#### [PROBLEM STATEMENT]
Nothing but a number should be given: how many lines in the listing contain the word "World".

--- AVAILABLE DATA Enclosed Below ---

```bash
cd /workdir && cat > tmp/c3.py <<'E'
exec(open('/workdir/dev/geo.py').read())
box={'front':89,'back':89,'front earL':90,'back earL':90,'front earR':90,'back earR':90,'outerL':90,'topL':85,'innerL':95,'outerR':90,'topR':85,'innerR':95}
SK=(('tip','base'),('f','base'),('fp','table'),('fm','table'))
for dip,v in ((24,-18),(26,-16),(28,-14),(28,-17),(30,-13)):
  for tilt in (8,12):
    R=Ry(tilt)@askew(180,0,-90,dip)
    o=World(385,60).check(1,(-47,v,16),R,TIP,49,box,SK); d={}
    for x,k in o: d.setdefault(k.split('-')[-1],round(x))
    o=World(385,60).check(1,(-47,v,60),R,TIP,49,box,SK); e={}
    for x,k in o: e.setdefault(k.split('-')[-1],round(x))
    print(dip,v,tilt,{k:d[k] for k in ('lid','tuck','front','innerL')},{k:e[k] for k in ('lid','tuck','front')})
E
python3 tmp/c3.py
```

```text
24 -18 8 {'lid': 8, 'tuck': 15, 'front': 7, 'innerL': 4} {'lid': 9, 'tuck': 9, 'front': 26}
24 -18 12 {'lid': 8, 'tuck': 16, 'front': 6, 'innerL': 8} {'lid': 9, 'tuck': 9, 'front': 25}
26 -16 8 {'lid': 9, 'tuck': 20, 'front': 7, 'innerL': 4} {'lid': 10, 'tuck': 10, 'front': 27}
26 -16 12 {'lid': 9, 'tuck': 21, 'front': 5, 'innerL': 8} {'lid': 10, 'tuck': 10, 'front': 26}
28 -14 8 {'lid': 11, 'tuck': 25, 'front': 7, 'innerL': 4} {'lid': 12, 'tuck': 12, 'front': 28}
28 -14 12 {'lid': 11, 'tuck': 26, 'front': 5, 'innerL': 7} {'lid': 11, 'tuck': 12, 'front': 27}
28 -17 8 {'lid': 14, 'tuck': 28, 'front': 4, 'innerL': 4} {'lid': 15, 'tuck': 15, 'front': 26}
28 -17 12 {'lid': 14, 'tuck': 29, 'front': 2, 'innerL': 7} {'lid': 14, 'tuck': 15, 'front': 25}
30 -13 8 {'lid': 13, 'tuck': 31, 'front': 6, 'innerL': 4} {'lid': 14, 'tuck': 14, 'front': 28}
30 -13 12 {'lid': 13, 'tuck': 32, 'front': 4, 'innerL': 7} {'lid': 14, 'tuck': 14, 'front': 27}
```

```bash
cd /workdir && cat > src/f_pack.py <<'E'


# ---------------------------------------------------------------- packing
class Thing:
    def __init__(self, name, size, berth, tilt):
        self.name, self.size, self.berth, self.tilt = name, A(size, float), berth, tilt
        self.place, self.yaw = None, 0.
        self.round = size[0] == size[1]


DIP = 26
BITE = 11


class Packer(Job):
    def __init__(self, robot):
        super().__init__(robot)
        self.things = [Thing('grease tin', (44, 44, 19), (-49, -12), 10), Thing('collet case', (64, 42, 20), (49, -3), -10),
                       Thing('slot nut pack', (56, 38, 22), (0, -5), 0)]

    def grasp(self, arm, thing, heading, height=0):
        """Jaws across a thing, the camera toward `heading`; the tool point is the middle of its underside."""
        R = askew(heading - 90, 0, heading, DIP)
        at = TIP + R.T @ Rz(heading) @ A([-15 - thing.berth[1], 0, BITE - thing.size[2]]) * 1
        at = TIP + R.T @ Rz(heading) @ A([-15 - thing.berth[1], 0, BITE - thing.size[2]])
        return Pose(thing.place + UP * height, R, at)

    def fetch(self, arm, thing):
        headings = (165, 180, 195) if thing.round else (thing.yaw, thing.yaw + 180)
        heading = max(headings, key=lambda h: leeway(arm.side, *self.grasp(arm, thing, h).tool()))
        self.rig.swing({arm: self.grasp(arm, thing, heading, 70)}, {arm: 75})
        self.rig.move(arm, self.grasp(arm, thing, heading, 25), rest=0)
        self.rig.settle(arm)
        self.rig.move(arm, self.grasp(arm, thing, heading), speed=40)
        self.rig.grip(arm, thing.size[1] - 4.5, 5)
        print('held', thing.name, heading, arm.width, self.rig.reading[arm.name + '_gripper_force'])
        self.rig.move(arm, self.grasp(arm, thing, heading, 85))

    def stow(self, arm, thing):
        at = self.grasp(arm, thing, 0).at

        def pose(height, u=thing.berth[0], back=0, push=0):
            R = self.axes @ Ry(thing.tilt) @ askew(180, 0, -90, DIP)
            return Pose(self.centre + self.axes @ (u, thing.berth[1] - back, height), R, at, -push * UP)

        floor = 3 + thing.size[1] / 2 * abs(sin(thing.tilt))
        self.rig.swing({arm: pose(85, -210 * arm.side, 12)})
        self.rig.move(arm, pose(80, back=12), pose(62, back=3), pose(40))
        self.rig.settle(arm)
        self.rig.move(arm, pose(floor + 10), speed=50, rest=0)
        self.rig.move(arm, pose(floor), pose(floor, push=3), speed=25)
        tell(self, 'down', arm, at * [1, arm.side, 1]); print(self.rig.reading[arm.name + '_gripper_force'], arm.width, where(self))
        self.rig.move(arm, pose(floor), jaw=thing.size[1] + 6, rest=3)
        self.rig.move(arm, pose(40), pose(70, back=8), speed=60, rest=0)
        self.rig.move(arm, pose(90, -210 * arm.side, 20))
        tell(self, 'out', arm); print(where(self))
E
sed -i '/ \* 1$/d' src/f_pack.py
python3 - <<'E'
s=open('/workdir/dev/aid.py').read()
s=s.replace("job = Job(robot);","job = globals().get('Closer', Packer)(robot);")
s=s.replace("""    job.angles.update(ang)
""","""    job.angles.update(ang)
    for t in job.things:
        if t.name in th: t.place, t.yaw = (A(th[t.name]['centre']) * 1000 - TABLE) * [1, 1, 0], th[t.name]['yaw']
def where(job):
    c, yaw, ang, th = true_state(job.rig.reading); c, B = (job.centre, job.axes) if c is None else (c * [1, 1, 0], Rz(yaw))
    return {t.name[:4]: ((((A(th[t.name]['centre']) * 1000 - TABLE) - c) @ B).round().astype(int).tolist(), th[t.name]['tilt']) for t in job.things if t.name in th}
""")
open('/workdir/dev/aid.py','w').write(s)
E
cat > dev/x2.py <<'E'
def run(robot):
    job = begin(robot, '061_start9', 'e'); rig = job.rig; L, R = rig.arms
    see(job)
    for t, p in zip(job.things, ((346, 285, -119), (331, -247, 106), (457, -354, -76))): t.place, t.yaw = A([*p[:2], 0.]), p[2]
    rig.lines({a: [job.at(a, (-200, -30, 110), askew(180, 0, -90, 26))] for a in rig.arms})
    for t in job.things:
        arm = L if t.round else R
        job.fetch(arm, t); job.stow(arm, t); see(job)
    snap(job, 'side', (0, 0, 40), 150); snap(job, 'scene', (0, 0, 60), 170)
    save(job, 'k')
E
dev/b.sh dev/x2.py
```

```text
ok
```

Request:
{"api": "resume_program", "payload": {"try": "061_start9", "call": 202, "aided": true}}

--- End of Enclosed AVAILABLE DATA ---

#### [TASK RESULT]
2